To Deal or Not to Deal? That is the Question


Jul 28, 2009

To Deal or Not to Deal? That is the Question A wise person — Gandhi? Mother Theresa? Yogi Berra? — once said, "The best course of action is to do nothing at all."

They could have been talking about the Red Sox at the upcoming trade deadline.

I'm not saying that the Red Sox lineup wouldn't benefit in the short term from the addition of an Adrian Gonzalez or Victor Martinez. I can't dispute that a three-man rotation of Josh Beckett, Jon Lester and Roy Halladay or Cliff Lee in the playoffs would be more frightening to opposing teams than spending 24 hours locked in a room with Stephon Marbury.

But do the Sox need to make a deal?

My first inclination is that they're good enough the way they are.

Honestly, if Theo Epstein lands V-Mart from the Indians, where will he play? If he catches, does manager Terry Francona turn Jason Varitek, the captain and heart of the team, into a backup? If Martinez is at first, does he move Kevin Youkilis to third? And does Mike Lowell, who (despite hitting .381 since the All-Star break) has already seen his fair share of the bench since Adam LaRoche came to town, take a permanent seat?

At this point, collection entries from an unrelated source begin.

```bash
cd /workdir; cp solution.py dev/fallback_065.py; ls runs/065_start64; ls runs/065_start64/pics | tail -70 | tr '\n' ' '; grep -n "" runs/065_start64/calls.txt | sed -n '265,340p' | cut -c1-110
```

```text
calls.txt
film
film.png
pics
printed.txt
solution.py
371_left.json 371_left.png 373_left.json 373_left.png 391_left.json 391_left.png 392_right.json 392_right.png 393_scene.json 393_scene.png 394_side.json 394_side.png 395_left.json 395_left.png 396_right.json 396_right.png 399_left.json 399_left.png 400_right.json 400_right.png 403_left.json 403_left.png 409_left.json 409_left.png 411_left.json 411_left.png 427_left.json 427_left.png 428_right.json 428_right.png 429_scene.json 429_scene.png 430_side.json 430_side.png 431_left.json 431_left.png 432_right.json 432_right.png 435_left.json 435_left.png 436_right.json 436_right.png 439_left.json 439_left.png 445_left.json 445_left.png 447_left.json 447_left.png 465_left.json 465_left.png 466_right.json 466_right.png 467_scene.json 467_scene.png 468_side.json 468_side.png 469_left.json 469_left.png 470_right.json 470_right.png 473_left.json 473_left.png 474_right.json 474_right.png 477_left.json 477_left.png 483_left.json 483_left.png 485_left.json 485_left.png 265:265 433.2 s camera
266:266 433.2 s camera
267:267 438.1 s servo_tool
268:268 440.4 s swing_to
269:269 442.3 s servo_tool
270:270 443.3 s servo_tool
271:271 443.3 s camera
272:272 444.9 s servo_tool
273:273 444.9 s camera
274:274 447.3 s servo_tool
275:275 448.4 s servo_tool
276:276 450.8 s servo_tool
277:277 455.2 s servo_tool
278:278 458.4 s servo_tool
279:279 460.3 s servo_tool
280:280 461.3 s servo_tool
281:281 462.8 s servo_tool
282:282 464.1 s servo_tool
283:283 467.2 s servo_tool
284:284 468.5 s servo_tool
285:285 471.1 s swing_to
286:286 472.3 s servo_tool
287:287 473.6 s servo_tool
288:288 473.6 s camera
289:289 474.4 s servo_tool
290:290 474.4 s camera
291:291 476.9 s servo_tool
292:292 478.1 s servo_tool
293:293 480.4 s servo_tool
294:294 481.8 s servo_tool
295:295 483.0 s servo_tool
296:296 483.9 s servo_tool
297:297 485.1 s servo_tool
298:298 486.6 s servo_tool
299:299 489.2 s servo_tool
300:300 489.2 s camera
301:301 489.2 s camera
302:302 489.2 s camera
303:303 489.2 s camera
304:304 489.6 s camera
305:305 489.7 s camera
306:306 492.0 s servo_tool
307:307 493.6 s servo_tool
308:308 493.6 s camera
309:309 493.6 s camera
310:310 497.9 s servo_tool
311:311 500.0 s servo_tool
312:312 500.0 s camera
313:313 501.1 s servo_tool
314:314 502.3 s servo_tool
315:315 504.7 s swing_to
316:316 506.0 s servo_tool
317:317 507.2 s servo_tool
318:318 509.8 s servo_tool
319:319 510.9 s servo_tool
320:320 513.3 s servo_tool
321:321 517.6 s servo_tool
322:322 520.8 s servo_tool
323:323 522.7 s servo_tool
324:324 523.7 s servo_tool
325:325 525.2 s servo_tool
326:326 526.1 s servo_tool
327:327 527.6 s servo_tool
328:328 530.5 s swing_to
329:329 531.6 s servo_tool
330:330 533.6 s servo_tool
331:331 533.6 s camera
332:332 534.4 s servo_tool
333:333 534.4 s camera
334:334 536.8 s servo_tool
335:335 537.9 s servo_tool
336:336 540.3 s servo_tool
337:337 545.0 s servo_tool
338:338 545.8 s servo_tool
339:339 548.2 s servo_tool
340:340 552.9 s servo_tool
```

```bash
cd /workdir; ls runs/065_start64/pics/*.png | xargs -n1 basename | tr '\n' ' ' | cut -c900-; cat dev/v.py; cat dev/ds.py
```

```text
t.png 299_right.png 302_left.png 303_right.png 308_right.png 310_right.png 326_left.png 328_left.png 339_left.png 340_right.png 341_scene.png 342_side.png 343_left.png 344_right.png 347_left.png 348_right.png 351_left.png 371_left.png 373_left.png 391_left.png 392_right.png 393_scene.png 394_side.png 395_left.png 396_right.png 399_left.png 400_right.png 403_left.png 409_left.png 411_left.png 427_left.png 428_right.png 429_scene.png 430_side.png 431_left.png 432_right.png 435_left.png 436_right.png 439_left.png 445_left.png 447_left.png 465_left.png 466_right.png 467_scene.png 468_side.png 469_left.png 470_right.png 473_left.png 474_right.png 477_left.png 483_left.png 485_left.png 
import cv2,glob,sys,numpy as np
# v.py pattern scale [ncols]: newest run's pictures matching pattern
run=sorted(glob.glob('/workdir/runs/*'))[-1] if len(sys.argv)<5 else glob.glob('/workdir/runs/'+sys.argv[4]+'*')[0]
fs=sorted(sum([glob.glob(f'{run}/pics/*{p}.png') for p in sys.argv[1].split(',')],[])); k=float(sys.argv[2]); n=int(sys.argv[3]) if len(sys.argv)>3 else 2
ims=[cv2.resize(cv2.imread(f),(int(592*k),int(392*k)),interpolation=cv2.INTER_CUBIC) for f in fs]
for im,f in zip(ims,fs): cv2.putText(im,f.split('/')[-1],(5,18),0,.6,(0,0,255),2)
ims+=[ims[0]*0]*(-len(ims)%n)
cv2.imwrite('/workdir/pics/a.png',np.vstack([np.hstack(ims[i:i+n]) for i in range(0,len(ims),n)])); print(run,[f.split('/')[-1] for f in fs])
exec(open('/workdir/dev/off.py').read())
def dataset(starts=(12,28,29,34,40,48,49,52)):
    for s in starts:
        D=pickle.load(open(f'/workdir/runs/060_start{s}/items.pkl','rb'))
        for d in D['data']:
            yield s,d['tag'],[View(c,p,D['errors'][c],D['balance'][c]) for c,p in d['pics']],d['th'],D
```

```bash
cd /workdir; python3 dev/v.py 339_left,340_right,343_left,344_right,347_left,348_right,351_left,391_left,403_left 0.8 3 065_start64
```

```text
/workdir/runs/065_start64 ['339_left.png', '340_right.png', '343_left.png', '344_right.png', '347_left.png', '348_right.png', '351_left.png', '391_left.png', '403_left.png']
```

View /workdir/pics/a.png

And what of Gonzalez, the Padres' All-Star slugger? If he were to come to Boston, would that make David Ortiz the league's most expensive pinch hitter?

They've already bid farewell to Mark Kotsay and Julio Lugo, eating much of their salary just to free up roster spots. Sorry, guys, I know you're established major leaguers and all, but you just didn't make the grade.

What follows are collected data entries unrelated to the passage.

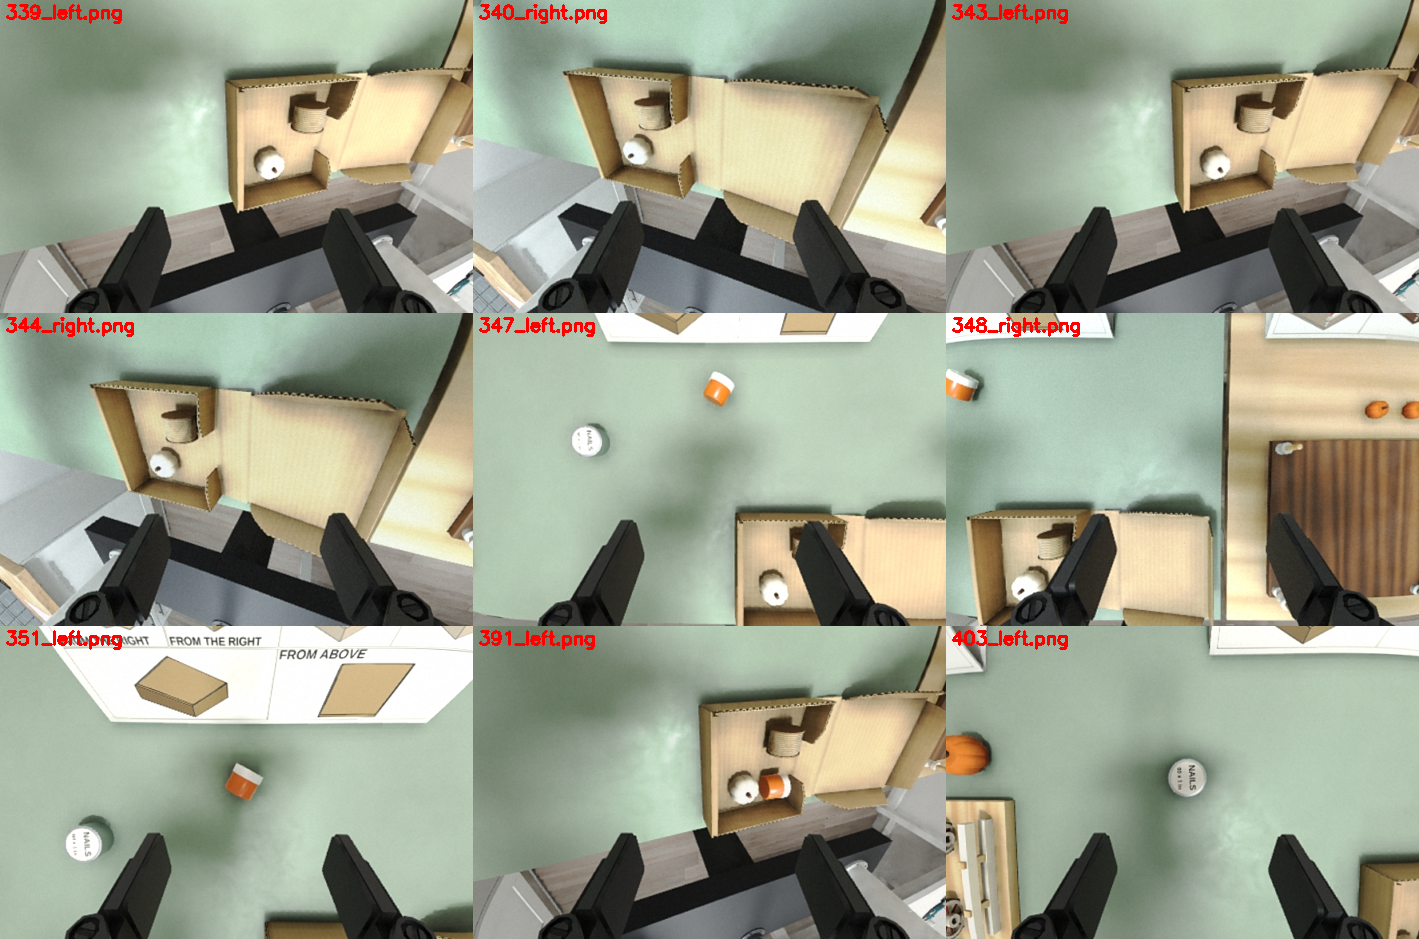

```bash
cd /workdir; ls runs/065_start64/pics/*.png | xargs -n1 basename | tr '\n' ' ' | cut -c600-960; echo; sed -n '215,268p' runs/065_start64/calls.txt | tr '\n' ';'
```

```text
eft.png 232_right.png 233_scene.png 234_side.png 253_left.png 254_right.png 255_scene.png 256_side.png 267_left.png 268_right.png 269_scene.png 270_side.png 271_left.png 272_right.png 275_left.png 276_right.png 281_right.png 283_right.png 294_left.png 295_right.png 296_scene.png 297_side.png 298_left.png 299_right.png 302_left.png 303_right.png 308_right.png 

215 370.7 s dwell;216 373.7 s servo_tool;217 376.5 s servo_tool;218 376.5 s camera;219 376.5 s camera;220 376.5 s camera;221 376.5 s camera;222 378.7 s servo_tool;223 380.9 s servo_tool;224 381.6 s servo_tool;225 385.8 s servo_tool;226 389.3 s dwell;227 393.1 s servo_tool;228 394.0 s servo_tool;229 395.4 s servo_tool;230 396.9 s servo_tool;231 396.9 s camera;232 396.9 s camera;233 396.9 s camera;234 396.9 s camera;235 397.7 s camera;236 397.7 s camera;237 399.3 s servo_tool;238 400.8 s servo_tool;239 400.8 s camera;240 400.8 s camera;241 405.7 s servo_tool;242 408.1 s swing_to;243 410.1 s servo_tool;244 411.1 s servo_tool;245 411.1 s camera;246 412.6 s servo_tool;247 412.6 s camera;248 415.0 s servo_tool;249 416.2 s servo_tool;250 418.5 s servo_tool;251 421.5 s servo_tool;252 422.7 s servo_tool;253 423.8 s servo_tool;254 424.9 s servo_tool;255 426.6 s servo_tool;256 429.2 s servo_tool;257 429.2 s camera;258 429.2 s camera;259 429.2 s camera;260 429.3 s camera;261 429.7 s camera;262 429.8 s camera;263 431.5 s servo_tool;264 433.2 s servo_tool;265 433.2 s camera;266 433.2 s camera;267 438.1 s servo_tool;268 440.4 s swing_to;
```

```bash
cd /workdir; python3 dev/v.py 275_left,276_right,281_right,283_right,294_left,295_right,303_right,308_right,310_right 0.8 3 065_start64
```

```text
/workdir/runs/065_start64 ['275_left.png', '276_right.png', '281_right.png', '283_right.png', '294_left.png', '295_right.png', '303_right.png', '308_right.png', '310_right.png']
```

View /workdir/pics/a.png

Oh my goodness gracious … what about the rotation? If Theo can land Halladay or Lee, what do you do with Tim Wakefield when he returns from the DL? How long of a leash do you give an ineffective John Smoltz? How do you utilize Daisuke Matsuzaka if he ever makes his way back from Fort Myers?

"I listen to the talks. I don't listen to the radio, but I talk to Theo," Francona told the Boston Globe before Monday's game. "Some of the people I hear talked about on the radio — you guys have no idea."

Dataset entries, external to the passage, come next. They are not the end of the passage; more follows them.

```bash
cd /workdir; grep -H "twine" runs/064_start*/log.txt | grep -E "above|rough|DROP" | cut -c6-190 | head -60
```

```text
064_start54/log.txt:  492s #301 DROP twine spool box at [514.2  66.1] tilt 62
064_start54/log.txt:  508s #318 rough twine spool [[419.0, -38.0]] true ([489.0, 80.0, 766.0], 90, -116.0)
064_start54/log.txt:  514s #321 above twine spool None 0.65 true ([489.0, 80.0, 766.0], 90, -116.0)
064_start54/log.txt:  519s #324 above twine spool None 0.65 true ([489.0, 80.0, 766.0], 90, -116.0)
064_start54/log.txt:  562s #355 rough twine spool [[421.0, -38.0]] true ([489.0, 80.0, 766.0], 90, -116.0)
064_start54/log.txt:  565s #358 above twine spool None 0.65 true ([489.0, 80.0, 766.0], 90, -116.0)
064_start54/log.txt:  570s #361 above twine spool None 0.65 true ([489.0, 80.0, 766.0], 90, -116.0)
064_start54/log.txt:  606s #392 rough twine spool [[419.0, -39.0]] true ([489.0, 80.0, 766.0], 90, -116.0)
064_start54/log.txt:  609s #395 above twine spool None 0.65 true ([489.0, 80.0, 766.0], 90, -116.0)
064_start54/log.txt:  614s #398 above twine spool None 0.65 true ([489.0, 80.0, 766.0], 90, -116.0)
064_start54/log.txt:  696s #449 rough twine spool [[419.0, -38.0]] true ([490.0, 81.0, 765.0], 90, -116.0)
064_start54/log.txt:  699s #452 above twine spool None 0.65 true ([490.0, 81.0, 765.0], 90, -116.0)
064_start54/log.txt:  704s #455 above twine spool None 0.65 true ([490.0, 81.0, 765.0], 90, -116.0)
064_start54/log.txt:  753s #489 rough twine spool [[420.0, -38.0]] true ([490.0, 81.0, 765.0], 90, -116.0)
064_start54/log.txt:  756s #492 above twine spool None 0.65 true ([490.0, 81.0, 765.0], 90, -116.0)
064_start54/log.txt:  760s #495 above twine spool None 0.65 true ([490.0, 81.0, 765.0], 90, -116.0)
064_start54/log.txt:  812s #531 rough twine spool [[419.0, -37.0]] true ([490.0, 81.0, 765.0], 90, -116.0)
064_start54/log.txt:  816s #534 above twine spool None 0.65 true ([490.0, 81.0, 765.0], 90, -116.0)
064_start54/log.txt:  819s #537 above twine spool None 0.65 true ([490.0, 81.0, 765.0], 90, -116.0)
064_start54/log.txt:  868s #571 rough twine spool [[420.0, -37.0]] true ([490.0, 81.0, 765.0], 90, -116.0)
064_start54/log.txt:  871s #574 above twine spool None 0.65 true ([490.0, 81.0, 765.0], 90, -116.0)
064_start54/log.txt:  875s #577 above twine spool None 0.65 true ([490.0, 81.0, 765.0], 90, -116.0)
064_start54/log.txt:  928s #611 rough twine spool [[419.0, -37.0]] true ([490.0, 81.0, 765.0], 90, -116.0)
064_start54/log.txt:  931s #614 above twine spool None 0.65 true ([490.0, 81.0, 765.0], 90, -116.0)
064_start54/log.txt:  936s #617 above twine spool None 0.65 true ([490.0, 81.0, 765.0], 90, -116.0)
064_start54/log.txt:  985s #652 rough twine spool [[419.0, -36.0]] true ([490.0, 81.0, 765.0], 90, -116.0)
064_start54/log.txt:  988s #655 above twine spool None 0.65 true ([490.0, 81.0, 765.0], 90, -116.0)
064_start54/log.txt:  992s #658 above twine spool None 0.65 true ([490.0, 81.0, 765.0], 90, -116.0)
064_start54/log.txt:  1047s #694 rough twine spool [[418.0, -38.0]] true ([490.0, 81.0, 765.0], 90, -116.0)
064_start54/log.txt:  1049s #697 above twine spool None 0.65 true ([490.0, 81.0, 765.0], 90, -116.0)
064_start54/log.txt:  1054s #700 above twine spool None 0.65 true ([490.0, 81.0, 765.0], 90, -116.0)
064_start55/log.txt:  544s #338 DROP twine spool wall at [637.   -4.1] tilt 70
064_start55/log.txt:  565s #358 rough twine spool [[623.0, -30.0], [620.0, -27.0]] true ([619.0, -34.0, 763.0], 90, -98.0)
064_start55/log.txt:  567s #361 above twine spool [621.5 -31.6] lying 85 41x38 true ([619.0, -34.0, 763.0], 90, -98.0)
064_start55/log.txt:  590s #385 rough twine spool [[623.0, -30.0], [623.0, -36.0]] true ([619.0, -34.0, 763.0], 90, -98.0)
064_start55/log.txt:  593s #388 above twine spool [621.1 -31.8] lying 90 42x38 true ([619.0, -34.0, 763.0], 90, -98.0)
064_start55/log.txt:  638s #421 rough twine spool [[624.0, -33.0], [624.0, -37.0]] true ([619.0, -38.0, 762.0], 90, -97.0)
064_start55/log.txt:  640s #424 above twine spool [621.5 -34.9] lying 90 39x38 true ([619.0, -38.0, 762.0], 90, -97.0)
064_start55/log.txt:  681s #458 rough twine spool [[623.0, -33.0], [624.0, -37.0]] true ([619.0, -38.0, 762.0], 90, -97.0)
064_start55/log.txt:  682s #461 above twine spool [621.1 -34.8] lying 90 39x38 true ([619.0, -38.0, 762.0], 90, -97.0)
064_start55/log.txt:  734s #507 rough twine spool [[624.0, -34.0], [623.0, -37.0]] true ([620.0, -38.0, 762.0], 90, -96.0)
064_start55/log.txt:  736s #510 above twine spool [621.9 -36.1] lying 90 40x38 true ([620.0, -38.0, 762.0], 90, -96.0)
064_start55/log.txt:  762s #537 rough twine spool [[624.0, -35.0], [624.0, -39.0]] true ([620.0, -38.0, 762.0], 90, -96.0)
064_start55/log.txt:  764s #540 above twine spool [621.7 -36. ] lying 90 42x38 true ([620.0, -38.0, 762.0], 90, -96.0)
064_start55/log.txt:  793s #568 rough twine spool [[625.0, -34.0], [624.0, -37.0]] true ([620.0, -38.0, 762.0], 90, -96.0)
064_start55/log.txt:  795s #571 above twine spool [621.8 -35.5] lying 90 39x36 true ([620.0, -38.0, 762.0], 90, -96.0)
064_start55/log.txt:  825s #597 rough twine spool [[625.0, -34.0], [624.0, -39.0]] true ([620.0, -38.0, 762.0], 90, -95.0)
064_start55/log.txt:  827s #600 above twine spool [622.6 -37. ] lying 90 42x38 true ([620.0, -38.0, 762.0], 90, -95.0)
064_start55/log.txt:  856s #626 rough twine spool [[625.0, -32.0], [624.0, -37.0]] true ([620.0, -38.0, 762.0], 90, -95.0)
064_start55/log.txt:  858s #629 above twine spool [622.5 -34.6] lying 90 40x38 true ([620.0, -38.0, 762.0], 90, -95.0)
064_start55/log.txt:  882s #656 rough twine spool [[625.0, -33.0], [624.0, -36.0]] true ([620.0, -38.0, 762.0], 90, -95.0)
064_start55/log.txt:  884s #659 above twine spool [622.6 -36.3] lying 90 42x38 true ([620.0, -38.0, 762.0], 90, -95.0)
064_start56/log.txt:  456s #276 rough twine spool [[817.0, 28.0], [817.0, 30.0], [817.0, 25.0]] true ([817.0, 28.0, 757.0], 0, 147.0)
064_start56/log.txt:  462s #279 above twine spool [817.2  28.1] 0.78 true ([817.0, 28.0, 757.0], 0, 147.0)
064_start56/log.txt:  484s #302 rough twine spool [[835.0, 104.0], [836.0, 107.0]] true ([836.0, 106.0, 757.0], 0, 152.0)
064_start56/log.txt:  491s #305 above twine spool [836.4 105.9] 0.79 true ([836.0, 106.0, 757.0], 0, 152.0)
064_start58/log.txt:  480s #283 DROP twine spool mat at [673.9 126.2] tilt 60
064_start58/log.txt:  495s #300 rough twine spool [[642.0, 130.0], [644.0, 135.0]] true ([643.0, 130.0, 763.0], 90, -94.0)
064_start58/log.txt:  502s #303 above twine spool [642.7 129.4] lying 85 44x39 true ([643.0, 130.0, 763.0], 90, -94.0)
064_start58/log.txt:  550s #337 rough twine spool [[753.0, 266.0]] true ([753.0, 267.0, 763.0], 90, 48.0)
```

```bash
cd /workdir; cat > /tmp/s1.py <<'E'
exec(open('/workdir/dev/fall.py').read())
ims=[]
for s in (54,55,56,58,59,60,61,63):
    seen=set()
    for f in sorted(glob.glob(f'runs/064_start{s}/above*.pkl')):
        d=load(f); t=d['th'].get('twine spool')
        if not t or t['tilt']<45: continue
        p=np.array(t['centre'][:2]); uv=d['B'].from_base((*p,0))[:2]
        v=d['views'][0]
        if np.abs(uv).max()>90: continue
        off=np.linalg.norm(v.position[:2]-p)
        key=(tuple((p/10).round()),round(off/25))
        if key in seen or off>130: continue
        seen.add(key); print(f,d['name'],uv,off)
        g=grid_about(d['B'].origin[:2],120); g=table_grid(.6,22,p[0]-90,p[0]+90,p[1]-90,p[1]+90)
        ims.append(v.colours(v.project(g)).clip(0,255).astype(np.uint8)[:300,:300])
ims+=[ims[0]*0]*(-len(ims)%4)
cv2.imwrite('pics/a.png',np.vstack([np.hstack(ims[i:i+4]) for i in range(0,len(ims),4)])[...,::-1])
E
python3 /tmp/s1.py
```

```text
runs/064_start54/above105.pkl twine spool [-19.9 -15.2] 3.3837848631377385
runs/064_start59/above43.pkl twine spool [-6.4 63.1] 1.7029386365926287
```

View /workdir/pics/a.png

Oh? So there are other big-name players Theo has his eye on? Maybe Adam Dunn, Marco Scutaro or Jarrod Washburn?

How exciting the anticipation of change can seem when you're having a bad week. Oh, but the Sox' week wasn't just bad:

"We had a horrible week. Some of that has to do with the uncertainty," said Francona. "[Friday's trade deadline] will be nice. Regardless of what's going on, [trading season] will be over. There will be some closure to it."

But let's remember, folks. This is a team with few, if any, holes. Any major deal, despite the initial enthusiasm surrounding it, could cause major upheaval in the clubhouse.

So is a change really needed?

See, most teams have to take advantage of any shot at a World Series title. They focus on the present. When they're close, they go all-in. For the Red Sox, that could equate to mortgaging their future by trading some combination of Clay Buchholz, Casey Kelly, Daniel Bard, Junichi Tazawa and/or Michael Bowden to bring in a star or two to push them over the top.

But the Red Sox aren't like most teams. They can win now, even with Varitek behind the plate, Lowell at third every day and with Smoltz pitching every fifth game. And, they have a myriad of talent at Triple-A and below that could help keep the franchise in contention for years to come.

Still, the focus on Yawkey Way is rightfully on the here and now. And as they currently stand, you could argue that the Sox have a legit chance of winning a World Series without making a dynamite deal prior to the deadline. The more sensible thing for Theo and his crew to do might be to stick with the players they have and hope they're good enough come October.

But standing pat doesn't appear to be in Theo's makeup.

"I think we plan to be very active in discussions in talking to just about every club out there and pursuing every player that can make us better now and in the future," Epstein said last week after making the deal for LaRoche. "Certainly, there are no guarantees. Certainly, we hope to make another move between now and the deadline."

I repeat: "Better now and in the future." Isn't the team's "now" good enough to keep the "future" side of the debate intact as well?

Francona has made it clear that they won't make a deal simply for the sake of making one.

"We seem to be a player [at the deadline] because of who we are. We're fortunate enough to be able to look for talent, but we also have a lot of stake in our young players," Francona told the Globe.

The team's stake in its young players seems clear. What will be interesting to see over the rest of the week is how much the team believes in its veterans.